Hello everyone!! I don't know about all of you but spring has finally begun to show itself in Korea! I'm so excited. Warmer weather and sunshine is definitely helping pull me out of the winter slump.
The work here still goes on even though it seems slow in comparison to some places, but we will never stop trying. I know this is the Lord's work and that He has children here who are searching for answers, peace, and comfort. I also know that if I persevere he has prepared blessings beyond what I could ever imagine. And yet there are times when it seems like the task in front of me is impossible. Like it's too big. After all, I'm just one person, and sometimes I feel insignificant in the task He has designed. I also admit I often times feel like I have no idea what I'm doing.
But I have hope. Hope in the Lord, hope in His message, hope in His love, and hope that this work will be successful. I know that miracles can and will be seen. Because, in reality, I am not alone in doing this work. Missionary work isn't possible because of 19 or 20 year old men and women who are incredible teachers. Missionary work is possible, and conversion is possible because of the Holy Ghost. I know it is not my words that convert, but rather the spirit converting through my message. I keep in mind that my Father in Heaven has already given to me many many blessings as a missionary.
As I was studying this week I re-read the talk Elder Utchdorf gave in the Priesthood session of October 2013 General Conference. I found a quote that especially spoke to me. In his closing lines he says; "You are stronger than you realize. You are more capable than you can imagine."
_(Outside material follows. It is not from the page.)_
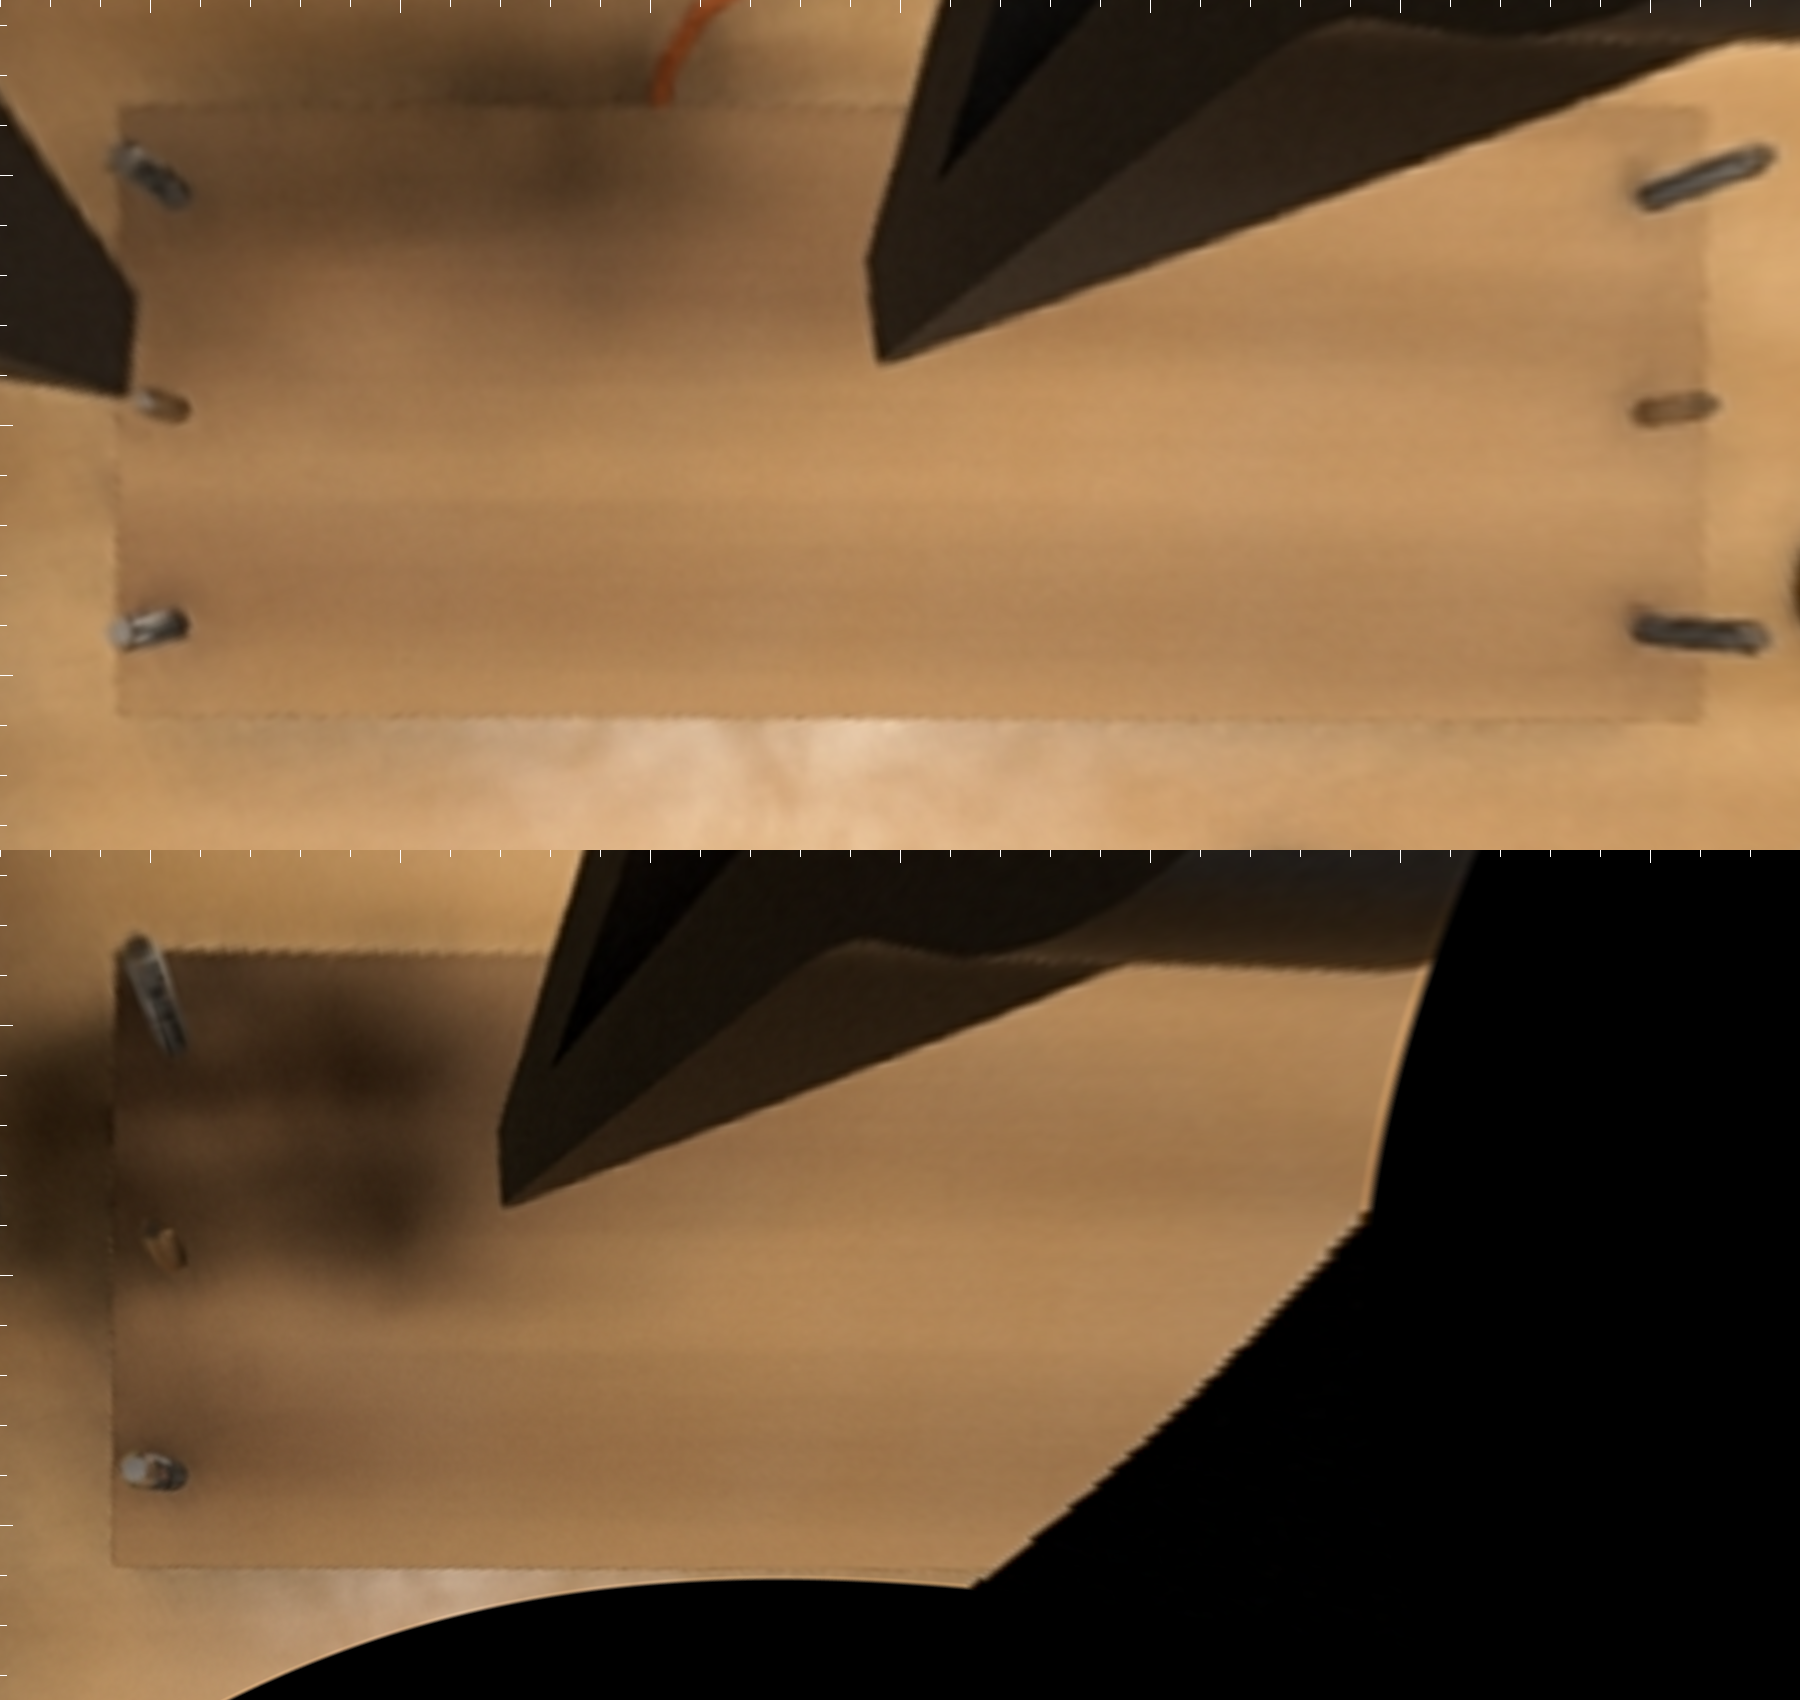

In life we all have expectations for ourselves, standards that we hold ourselves up to. But do we really know what our capabilities are? We may be aware of what we have done in the past, and recognize the limit that we have previously reached. We may also have a pretty accurate estimation of what we are capable of on our own. However, if we rely on the Lord, if we work together with Him, knowing that he will fill us in like an outline in a coloring book, we will be able to accomplish anything. Sometimes I feel like a shell, waiting to be filled in, but I know I have to ask for His assistance in completing my picture. I like to think that once He colors in the basic shape then He can start coloring outside the lines, helping me realize a shape that I have not yet even imagined. If we will seek His help our limits will be boundless. I know that this is true. Trying to do what I need to do is impossible without His help. I also know that if we don’t seek out His guidance and act on what He offers us that we will be living below our potential.
I'm sorry if this post is a little too similar to the last one. Let's just say I've been a little needy for my Savior lately.
I hope you all are well, happy (and warm).